Risulta, inoltre, assente una regolamentazione del dissesto finanziario sia a livello regionale che comunale e manca la previsione di un organo tecnico che esamini gli andamenti della finanza decentrata sul lato della spesa e dei tributi e proponga i necessari aggiustamenti. Non si comprende, in assenza di alcuna indicazione al riguardo, se tali funzioni verranno eventualmente demandate alla Unità di monitoraggio di recente introduzione o ad altri organismi.

Ma altri aspetti risultano carenti. Innanzi tutto è necessario superare lo scollegamento che si avverte con il disegno di legge di attuazione degli articoli 114, 117 e 118 della Cost. cd Codice delle autonomie in corso di esame parlamentare, in particolare con riferimento al vincolo costituzionale che attribuisce allo Stato la definizione delle funzioni fondamentali degli enti locali.

E’ indispensabile un percorso attuativo che non può essere disgiunto da quello previsto dal disegno di legge S. 1464, tuttavia  semplificando l’iter parecchio complicato di provvedimenti a cascata che viene riproposto anche in questo disegno di legge.

E’ necessario che siano individuate dal cd Codice delle autonomie, sia pure in linea di massima, gli ambiti di materie ai quali si devono riferire le funzioni fondamentali di comuni, province e città metropolitane, risultando l'attuale formulazione sul punto eccessivamente vaga. In questo senso và anche corretta l’impostazione del disegno di legge sul federalismo fiscale che considera le funzioni degli enti locali in termini di compiti che si differenziano per il diverso grado di copertura finanziaria.

Non è sufficiente istituire cabine di regia – come prevedono il codice delle autonomie e il disegno di legge sul federalismo fiscale senza prevedere un saldo riferimento istituzionale. Il modello di federalismo cooperativo e solidale che, seppure molto faticosamente, si intende realizzare richiede soluzioni più incisive di riforma degli istituti della cooperazione interistituzionale.

Occorre riproporre con decisione la riforma dell’attuale sistema delle Conferenze, annunciata a dicembre dello scorso anno e di cui si sono perse le tracce, nonché provvedere alla integrazione della Commissione per le questioni regionali con i rappresentanti delle autonomie, in attesa della auspicata riforma costituzionale del Senato.

Un ulteriore elemento critico non considerato dal provvedimento sul federalismo fiscale riguarda la possibilità di realizzare, sulla base di preliminari accordi con le regione e gli enti locali, forme concordate di federalismo differenziato, ai sensi del terzo comma dell’art. 116 Cost. Si tratta di una strada da percorrere – seppure con attenzione, come ha già sostenuto Legautonomie per il Codice delle autonomie – che può essere sviluppata in un quadro rafforzato degli istituti di cooperazione istituzionale a livello regionale, in particolare, Consiglio delle autonomie e conferenze regione-enti locali.
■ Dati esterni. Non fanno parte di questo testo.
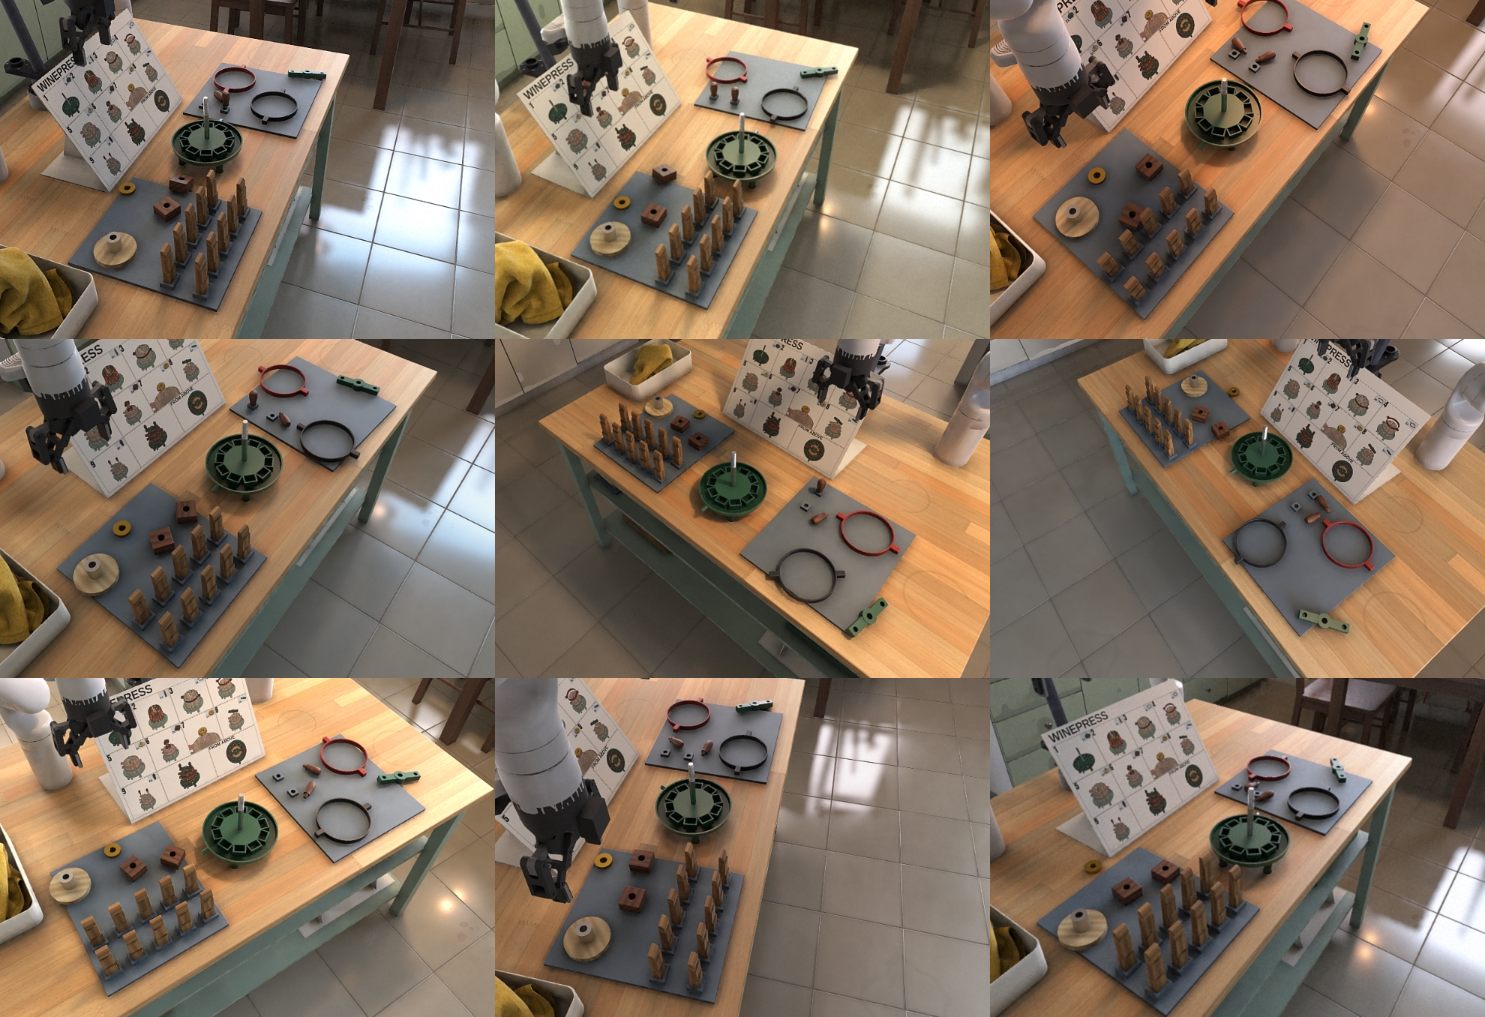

Un altro serio elemento critico è rappresentato dalla rinuncia a definire una disciplina unitaria dell’ordinamento degli enti locali, valida anche in materia finanziaria per le Regioni a statuto speciale e le province autonome. La legittima e doverosa tutela della “specialità” regionale non può trasformarsi – come ha già sostenuto Legautonomie - in una sorta di “estraneità”, nel senso che l’attuazione della riforma costituzionale e gli obblighi comunitari riguardano tutti gli enti territoriali, senza alcuna distinzione, rispetto ai principi della perequazione nazionale.

Le questioni sollevate da alcune disposizioni del disegno di legge mostrano che l’attuazione del federalismo fiscale presenta ancora parecchi nodi non semplici da sciogliere nei rapporti tra lo Stato, le regioni e gli enti locali in materia di potestà tributaria, perequazione e coordinamento della finanza pubblica.

Intanto, in attesa del parere preliminare della conferenza unificata sul disegno di legge, sarebbe necessario - per non ripercorrere scenari che da anni si ripetono in modo sistematico - dare un segnale nuovo ai rapporti del Governo con Regioni, Province e Comuni, definendo una intesa politica che anticipi i contenuti della riforma nella predisposizione della legge finanziaria per l’anno 2008.

Si tratterebbe di un segno di grande valore politico che darebbe maggiore fiducia per realizzare  riforme da lungo tempo attese, ma che tuttavia rischiano di essere ancora rinviate.